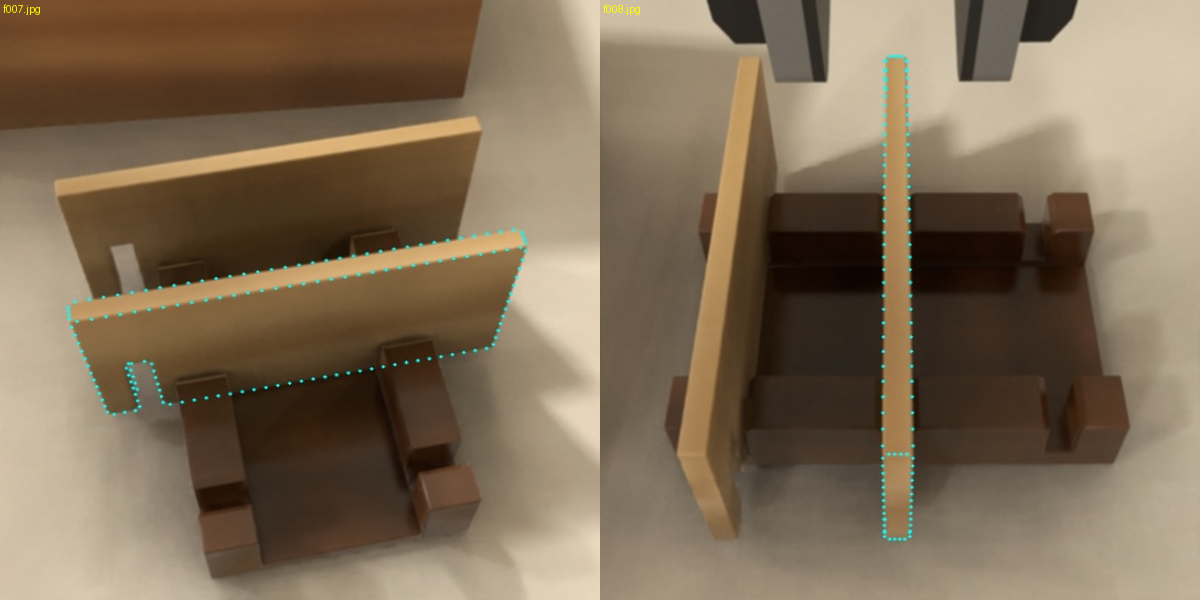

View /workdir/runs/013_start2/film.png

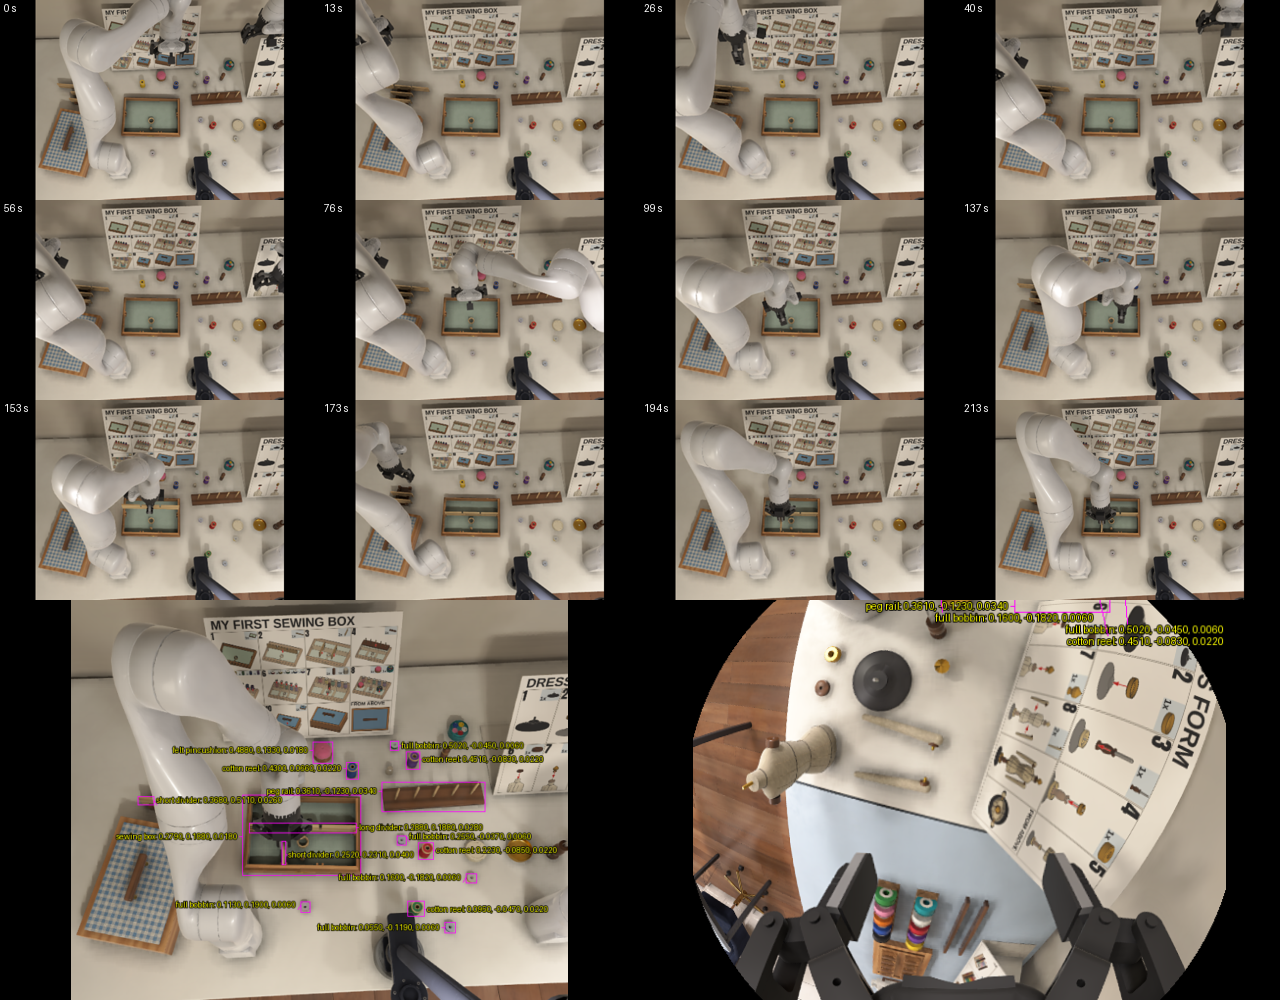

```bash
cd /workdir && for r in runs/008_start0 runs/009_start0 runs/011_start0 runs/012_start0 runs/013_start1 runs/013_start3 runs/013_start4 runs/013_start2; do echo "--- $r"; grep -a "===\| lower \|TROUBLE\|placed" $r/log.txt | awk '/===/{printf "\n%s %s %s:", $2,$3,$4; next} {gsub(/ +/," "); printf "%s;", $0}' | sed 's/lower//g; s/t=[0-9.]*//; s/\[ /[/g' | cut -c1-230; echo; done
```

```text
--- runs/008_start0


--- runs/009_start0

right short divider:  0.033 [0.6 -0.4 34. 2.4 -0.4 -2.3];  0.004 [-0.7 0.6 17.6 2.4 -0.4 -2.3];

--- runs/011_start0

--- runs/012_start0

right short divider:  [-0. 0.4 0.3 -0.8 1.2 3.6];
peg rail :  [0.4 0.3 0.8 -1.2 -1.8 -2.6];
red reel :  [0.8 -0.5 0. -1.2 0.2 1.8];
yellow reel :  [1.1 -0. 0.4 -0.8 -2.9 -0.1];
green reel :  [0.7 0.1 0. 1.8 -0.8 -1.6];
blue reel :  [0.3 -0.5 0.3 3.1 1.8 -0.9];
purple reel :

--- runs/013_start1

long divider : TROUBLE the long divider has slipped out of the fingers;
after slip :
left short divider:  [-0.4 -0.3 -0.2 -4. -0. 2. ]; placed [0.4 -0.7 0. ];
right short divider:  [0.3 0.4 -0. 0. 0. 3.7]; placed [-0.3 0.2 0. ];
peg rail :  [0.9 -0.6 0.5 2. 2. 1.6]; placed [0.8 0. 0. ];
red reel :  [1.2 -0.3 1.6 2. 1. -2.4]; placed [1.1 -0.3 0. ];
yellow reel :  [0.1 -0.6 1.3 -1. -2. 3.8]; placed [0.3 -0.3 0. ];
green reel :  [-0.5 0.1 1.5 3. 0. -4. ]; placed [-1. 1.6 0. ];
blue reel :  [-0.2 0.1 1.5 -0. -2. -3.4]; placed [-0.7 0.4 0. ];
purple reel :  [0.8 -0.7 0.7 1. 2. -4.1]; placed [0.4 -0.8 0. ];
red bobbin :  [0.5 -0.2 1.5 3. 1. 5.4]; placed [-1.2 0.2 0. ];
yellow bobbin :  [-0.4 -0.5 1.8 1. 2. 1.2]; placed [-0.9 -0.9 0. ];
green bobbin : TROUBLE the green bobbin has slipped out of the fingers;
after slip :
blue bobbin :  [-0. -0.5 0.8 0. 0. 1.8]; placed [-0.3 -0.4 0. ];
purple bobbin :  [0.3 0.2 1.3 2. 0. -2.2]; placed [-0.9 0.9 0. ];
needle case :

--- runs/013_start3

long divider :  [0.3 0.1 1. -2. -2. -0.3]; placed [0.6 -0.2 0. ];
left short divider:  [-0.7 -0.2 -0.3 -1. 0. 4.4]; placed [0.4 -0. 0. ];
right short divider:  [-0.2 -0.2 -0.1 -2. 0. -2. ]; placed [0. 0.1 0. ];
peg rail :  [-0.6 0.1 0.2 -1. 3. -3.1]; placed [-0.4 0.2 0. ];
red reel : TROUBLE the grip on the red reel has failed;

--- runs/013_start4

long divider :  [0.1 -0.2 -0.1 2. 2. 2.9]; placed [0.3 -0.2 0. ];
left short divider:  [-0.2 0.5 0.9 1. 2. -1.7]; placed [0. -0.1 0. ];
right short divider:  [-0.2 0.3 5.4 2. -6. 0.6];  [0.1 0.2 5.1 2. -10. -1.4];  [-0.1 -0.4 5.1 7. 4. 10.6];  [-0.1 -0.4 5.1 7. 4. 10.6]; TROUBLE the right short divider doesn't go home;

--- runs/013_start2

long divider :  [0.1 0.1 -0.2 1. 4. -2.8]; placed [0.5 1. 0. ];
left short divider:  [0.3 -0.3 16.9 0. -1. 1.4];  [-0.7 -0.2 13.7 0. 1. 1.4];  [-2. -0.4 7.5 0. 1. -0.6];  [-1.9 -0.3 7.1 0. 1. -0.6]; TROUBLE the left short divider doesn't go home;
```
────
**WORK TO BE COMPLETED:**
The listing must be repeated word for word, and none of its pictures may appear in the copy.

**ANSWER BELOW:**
View /workdir/runs/013_start2/film.png


```bash
cd /workdir && for r in runs/008_start0 runs/009_start0 runs/011_start0 runs/012_start0 runs/013_start1 runs/013_start3 runs/013_start4 runs/013_start2; do echo "--- $r"; grep -a "===\| lower \|TROUBLE\|placed" $r/log.txt | awk '/===/{printf "\n%s %s %s:", $2,$3,$4; next} {gsub(/ +/," "); printf "%s;", $0}' | sed 's/lower//g; s/t=[0-9.]*//; s/\[ /[/g' | cut -c1-230; echo; done
```

```text
--- runs/008_start0


--- runs/009_start0

right short divider:  0.033 [0.6 -0.4 34. 2.4 -0.4 -2.3];  0.004 [-0.7 0.6 17.6 2.4 -0.4 -2.3];

--- runs/011_start0

--- runs/012_start0

right short divider:  [-0. 0.4 0.3 -0.8 1.2 3.6];
peg rail :  [0.4 0.3 0.8 -1.2 -1.8 -2.6];
red reel :  [0.8 -0.5 0. -1.2 0.2 1.8];
yellow reel :  [1.1 -0. 0.4 -0.8 -2.9 -0.1];
green reel :  [0.7 0.1 0. 1.8 -0.8 -1.6];
blue reel :  [0.3 -0.5 0.3 3.1 1.8 -0.9];
purple reel :

--- runs/013_start1

long divider : TROUBLE the long divider has slipped out of the fingers;
after slip :
left short divider:  [-0.4 -0.3 -0.2 -4. -0. 2. ]; placed [0.4 -0.7 0. ];
right short divider:  [0.3 0.4 -0. 0. 0. 3.7]; placed [-0.3 0.2 0. ];
peg rail :  [0.9 -0.6 0.5 2. 2. 1.6]; placed [0.8 0. 0. ];
red reel :  [1.2 -0.3 1.6 2. 1. -2.4]; placed [1.1 -0.3 0. ];
yellow reel :  [0.1 -0.6 1.3 -1. -2. 3.8]; placed [0.3 -0.3 0. ];
green reel :  [-0.5 0.1 1.5 3. 0. -4. ]; placed [-1. 1.6 0. ];
blue reel :  [-0.2 0.1 1.5 -0. -2. -3.4]; placed [-0.7 0.4 0. ];
purple reel :  [0.8 -0.7 0.7 1. 2. -4.1]; placed [0.4 -0.8 0. ];
red bobbin :  [0.5 -0.2 1.5 3. 1. 5.4]; placed [-1.2 0.2 0. ];
yellow bobbin :  [-0.4 -0.5 1.8 1. 2. 1.2]; placed [-0.9 -0.9 0. ];
green bobbin : TROUBLE the green bobbin has slipped out of the fingers;
after slip :
blue bobbin :  [-0. -0.5 0.8 0. 0. 1.8]; placed [-0.3 -0.4 0. ];
purple bobbin :  [0.3 0.2 1.3 2. 0. -2.2]; placed [-0.9 0.9 0. ];
needle case :

--- runs/013_start3

long divider :  [0.3 0.1 1. -2. -2. -0.3]; placed [0.6 -0.2 0. ];
left short divider:  [-0.7 -0.2 -0.3 -1. 0. 4.4]; placed [0.4 -0. 0. ];
right short divider:  [-0.2 -0.2 -0.1 -2. 0. -2. ]; placed [0. 0.1 0. ];
peg rail :  [-0.6 0.1 0.2 -1. 3. -3.1]; placed [-0.4 0.2 0. ];
red reel : TROUBLE the grip on the red reel has failed;

--- runs/013_start4

long divider :  [0.1 -0.2 -0.1 2. 2. 2.9]; placed [0.3 -0.2 0. ];
left short divider:  [-0.2 0.5 0.9 1. 2. -1.7]; placed [0. -0.1 0. ];
right short divider:  [-0.2 0.3 5.4 2. -6. 0.6];  [0.1 0.2 5.1 2. -10. -1.4];  [-0.1 -0.4 5.1 7. 4. 10.6];  [-0.1 -0.4 5.1 7. 4. 10.6]; TROUBLE the right short divider doesn't go home;

--- runs/013_start2

long divider :  [0.1 0.1 -0.2 1. 4. -2.8]; placed [0.5 1. 0. ];
left short divider:  [0.3 -0.3 16.9 0. -1. 1.4];  [-0.7 -0.2 13.7 0. 1. 1.4];  [-2. -0.4 7.5 0. 1. -0.6];  [-1.9 -0.3 7.1 0. 1. -0.6]; TROUBLE the left short divider doesn't go home;
```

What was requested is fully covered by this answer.